I wonder if the Save as dialog box will get an overhaul? It'd be nice if it were more like the Open dialog. And it'd be great if it could remember its window size and settings. I expect I'll be disappointed, though.
[Posting as AC rather than 'jdickey' because logging into /. and then clicking on the article header showed me as "not logged in" - in five different browsers on two platforms, all with cookies fully enabled. Of course, /. lives on perl...]

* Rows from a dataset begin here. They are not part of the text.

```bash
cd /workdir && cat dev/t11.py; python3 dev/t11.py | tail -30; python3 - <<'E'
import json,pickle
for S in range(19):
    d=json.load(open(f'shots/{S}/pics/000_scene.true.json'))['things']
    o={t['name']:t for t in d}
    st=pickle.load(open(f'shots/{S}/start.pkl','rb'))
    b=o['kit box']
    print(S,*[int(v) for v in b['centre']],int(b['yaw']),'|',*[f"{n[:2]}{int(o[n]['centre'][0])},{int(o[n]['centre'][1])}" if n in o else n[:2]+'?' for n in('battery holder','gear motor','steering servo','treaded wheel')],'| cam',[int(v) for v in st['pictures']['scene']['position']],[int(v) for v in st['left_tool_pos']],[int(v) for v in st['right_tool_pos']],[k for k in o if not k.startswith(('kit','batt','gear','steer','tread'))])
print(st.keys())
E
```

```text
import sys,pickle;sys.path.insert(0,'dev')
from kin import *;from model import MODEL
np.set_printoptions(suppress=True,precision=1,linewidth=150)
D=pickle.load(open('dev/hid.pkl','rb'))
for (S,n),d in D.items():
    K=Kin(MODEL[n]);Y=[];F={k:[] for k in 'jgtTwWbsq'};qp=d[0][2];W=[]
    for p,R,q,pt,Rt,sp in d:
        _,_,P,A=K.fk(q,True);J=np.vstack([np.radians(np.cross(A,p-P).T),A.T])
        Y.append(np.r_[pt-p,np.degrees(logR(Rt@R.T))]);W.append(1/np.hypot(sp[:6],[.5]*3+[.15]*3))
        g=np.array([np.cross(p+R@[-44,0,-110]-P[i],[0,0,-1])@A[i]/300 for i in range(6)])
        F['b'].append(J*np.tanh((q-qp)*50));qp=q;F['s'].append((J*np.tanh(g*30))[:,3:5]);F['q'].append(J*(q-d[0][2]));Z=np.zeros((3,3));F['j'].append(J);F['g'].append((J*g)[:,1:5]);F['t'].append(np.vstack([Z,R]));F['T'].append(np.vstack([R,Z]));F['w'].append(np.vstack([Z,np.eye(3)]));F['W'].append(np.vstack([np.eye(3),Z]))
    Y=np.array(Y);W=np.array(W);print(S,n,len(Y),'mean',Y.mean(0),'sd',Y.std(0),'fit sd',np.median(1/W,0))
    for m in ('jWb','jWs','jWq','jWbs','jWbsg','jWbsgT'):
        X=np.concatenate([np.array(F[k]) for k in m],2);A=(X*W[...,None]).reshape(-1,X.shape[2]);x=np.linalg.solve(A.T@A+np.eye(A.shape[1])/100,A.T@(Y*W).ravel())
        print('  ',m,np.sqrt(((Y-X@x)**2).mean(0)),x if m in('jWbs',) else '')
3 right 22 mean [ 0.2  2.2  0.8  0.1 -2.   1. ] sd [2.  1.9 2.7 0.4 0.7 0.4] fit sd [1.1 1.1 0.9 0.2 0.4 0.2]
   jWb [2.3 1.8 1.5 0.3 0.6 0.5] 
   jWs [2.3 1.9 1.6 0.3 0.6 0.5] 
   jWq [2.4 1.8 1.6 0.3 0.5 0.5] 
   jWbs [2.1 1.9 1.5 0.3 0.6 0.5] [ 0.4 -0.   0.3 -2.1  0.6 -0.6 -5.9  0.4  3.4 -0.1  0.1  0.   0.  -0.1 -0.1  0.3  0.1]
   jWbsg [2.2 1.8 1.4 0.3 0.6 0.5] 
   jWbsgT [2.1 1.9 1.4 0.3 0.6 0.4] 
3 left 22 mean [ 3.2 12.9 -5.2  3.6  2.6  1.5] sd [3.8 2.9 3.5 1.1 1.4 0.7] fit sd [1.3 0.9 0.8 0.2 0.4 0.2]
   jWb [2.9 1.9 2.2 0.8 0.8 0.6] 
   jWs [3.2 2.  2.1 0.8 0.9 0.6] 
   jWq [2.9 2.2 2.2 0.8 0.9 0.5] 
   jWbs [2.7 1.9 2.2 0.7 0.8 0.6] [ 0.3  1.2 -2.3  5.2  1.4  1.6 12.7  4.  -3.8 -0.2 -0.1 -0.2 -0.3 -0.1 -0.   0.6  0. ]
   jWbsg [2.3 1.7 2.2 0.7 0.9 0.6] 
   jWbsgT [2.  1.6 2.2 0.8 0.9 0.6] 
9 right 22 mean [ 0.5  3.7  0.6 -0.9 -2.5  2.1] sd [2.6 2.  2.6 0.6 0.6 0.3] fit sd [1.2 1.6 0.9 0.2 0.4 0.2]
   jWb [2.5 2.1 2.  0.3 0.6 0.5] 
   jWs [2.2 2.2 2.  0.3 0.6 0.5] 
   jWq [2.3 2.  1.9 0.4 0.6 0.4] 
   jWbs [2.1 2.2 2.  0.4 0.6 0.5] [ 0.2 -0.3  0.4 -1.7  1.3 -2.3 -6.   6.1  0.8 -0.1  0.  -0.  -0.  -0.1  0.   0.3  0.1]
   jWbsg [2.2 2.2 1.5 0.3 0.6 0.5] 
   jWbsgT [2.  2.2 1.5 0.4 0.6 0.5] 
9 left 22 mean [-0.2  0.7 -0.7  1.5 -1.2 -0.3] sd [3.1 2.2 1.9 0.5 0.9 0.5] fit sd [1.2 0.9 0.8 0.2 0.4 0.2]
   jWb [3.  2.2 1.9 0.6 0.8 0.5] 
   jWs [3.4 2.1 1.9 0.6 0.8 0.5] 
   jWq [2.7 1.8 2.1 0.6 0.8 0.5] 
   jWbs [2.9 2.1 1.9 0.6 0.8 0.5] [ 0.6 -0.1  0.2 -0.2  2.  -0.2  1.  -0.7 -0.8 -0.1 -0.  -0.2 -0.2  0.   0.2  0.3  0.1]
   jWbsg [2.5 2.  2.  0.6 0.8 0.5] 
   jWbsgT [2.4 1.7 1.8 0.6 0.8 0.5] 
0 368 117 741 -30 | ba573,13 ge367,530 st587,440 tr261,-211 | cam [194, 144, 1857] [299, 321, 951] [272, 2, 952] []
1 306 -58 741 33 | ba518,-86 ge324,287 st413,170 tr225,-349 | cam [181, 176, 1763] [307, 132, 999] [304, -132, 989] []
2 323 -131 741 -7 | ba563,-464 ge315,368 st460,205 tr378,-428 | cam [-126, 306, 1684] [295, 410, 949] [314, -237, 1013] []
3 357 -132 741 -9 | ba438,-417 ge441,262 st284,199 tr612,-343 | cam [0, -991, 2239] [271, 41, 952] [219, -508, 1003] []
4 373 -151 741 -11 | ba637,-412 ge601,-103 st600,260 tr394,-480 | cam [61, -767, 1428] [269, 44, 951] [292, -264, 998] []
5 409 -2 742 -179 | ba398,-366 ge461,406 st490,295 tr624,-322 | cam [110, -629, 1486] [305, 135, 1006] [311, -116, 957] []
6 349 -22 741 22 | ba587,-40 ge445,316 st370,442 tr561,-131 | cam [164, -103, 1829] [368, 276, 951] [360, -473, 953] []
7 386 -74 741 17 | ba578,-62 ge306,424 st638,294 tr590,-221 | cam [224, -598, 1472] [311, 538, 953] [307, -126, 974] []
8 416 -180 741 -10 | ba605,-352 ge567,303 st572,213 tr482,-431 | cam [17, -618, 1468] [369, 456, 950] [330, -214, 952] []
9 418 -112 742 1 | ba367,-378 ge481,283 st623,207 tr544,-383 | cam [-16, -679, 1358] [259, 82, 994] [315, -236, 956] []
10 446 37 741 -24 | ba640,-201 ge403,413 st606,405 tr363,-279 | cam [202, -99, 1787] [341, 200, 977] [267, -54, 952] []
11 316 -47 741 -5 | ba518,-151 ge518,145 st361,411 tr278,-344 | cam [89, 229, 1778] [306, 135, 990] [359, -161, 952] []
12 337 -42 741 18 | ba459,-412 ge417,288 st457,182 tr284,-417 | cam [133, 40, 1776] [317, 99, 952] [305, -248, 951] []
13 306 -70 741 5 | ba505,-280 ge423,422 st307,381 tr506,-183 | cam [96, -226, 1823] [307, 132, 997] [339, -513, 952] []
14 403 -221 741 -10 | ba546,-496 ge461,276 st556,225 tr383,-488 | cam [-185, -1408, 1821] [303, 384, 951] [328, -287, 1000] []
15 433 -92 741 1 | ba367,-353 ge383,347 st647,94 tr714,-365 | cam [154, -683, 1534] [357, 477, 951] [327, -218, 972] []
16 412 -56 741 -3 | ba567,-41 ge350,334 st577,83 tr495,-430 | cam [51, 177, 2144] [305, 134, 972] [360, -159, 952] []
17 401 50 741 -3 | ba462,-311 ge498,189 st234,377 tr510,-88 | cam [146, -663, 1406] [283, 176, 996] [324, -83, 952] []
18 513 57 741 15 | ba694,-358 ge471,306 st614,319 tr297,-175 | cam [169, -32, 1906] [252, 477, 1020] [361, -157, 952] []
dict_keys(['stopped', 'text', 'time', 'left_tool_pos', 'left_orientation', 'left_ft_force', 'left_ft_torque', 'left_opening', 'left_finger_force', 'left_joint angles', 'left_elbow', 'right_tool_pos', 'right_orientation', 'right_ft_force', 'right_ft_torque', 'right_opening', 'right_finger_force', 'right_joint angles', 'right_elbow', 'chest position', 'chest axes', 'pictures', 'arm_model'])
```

There's always a gconf key somewhere; gconf is only slightly more inscrutable than random noise or the FY 2009 Budget, and reading a mere few thousand lines of source code will inevitably lead you in the correct general direction (plus or minus 179 degrees). KDE 4 has its problems, yes, but it's a far more coherent and discoverable system. Any question that gets formed about 'How do I..' generally directly implies its answer, with at most one or two rephrasings for context. To me, Gnome v. KDE is a poster child for Free Software v. Open Source; one is an ideology, the other a proven way to get things done. I have no doubt that KDE 4 will be brilliantly usable by at latest the 4.2 release; if Gnome had gone off similarly half-baked with a dot-0 release, they'd take most of a decade to even identify all the failure modes; a truly Borgian 'recovery is futile' endeavour. Oh, wait; that was Gnome 1.x, wasn't it?
[/rant]
I've been spending roughly equal amounts of time lately in Mac OS X, BSD/KDE, Linux/Gnome and Windows XP; after having used and developed for the latter three for roughly their entire existence, I list those in order of usability and stability (and oh, I was a UI specialist for roughly the first decade of my career). I believe that there will in the not-too-distant future be a FLOSS software stack with the usability, stability and productivity of OS X today (we've already left Windows as a tiny speck in the rear-view mirror), but from what I've seen in the last five years, I'd bet the rent on that stack NOT having a Gnome desktop. GNU have done great things with regard to philosophy and various technology projects, but Gnome is to the GNU stack as IE is to Windows; a beacon of overweening, arrogant egotism that is now politically/culturally immortal even though it causes inordinate aggravation to usees.